So Superman's suit was kind of like a combination of the weightlifter and the ringmaster who wore
boots in a cape.
Also swashbuckling heroes like Zoro wore capes.
So James and Michael thought, okay, that still communicates strength, power, adventure,
but...
How are we going to resolve those silly red underpants?
So we went through dozens and dozens of drawings.
And I remember they pretty much just got smaller and smaller and smaller until one day they
just kind of weren't there on the illustration and that was the look we decided to go with.
What's the S stand for?
It's not an S. On my world it means hope.
Sammy Sheldon Diffor had a similar experience working on X-Men first-class.
Now in the previous X-Men movies, the mutants were wearing these sort of black leather
outfits with just a few distinguishing characteristics.
But the director of first-class Matthew Vaughn told Sammy that he wanted to go back to the
original comics,
when the X-Men wore yellow and blue jumpsuits. So given that obviously that is a very simplistic
drawing that was on the first cover, I just started researching into the period of the time,
why they were drawn the way they were, what the colours were representing,
and what immediately came out was, in 1963, Dupont discovered Kevlar. It felt to me like,
maybe that's what they were trying to represent in the comic. So we kind of went down this route
of seeing if that would work for us, and also what NASA were up to.
The advent of the nuclear age may have accelerated the mutation process.
Individuals with extraordinary abilities may already be among us.
She pulled that off. The costumes look cool, very 60s.
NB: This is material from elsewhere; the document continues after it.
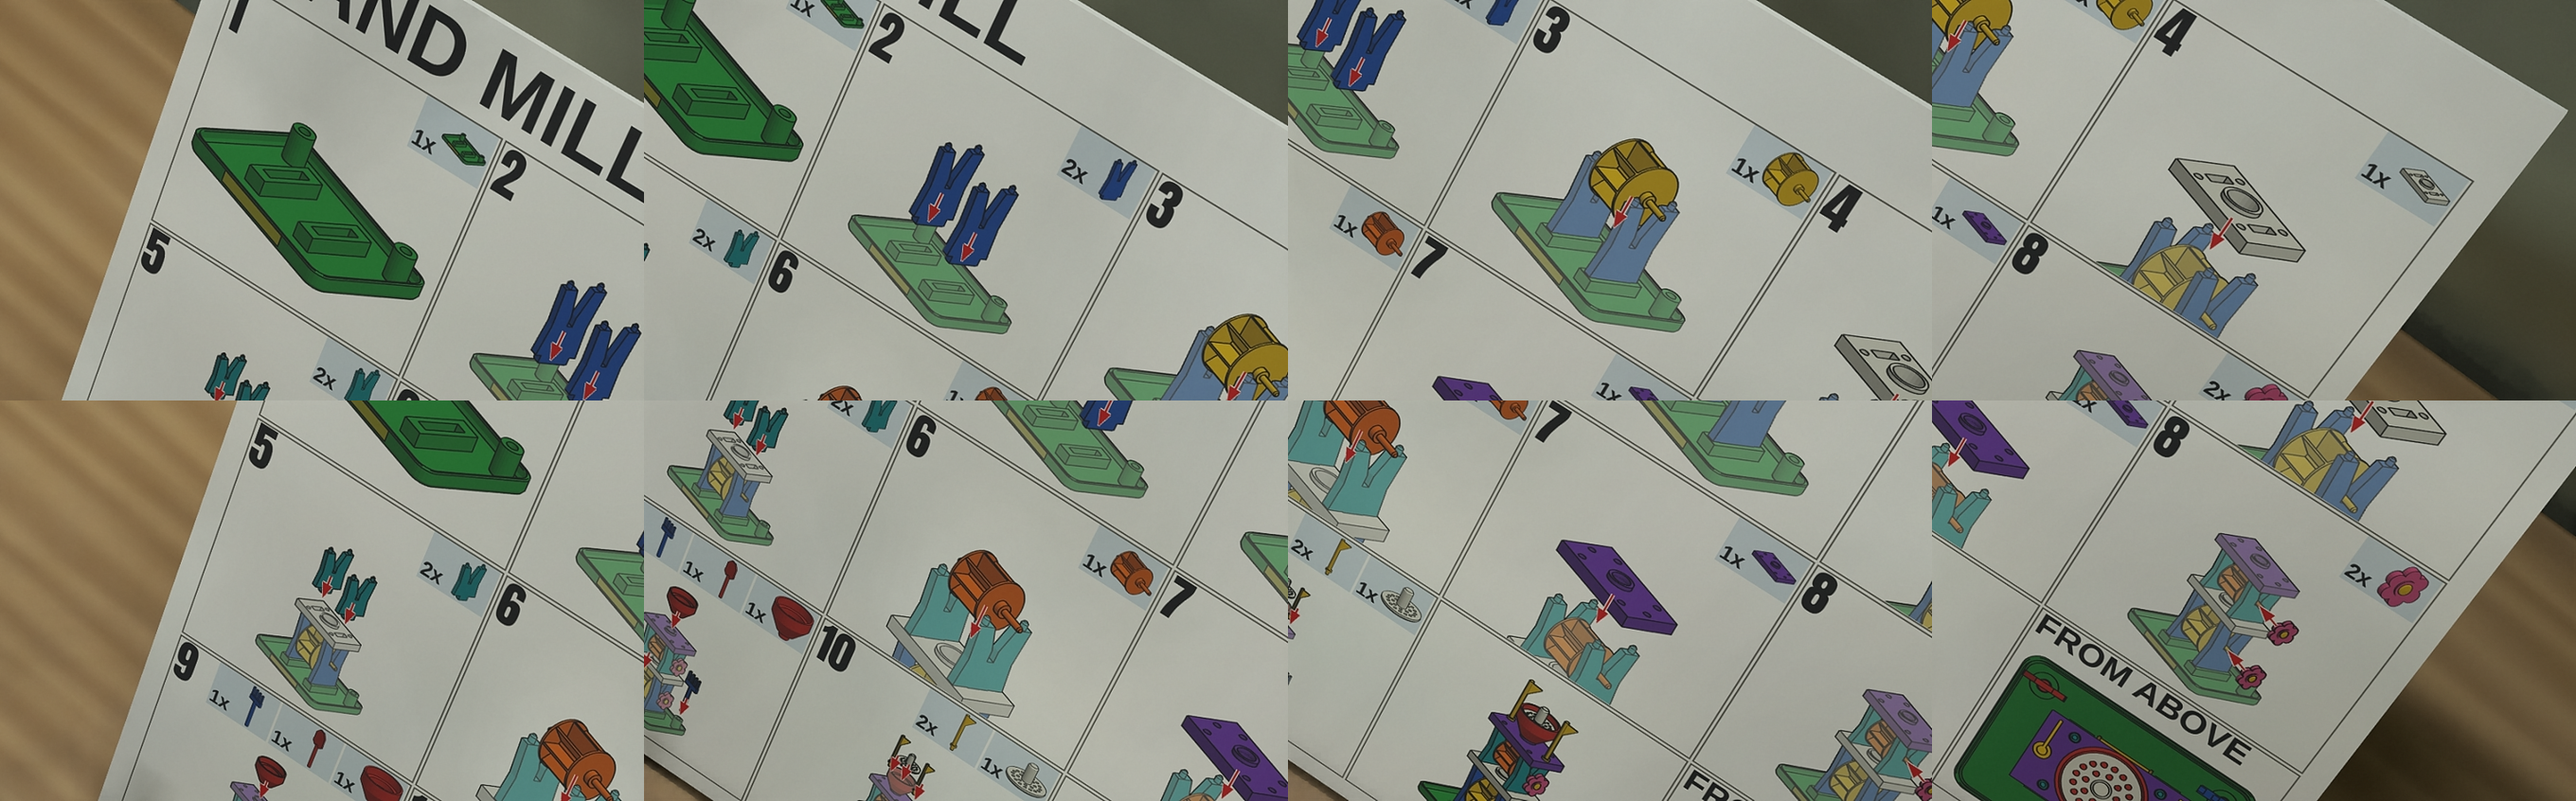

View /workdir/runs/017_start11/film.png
But honoring the source material is tricky.
Comic book illustrators, not that they don't understand,
but they don't need to make a logic of the lines that they're drawing
that where it goes from the front to the back of the body round over the shoulder. It just
what looks cool on the page and sells the dynamic of the character. But when you put that into
reality, you've got to follow those lines around the body 360. And those characters are wearing
skin-tight clothes to show off their ridiculously well-defined muscles,
which for some reason is completely believable in the comics.
One thing we discovered is that no matter what incredible shape an actor is in,
once you put a leotard on them, then everything is kind of smoothed out and all that fantastic definition
that they've been working so hard at, is kind of negated.
The next big leap away from cringe-worthy costumes was texture.
Now in the old days comic books could only be printed in a few limited colors.
That's why the costumes were usually just one or two, maybe three colors, which looked
good.
I mean, they kind of leapt off the page.
But for a movie like Man of Steel, when to get rid of Superman's red underpants and the
yellow belt, the suit is very blue, and that's boring to look at in HD.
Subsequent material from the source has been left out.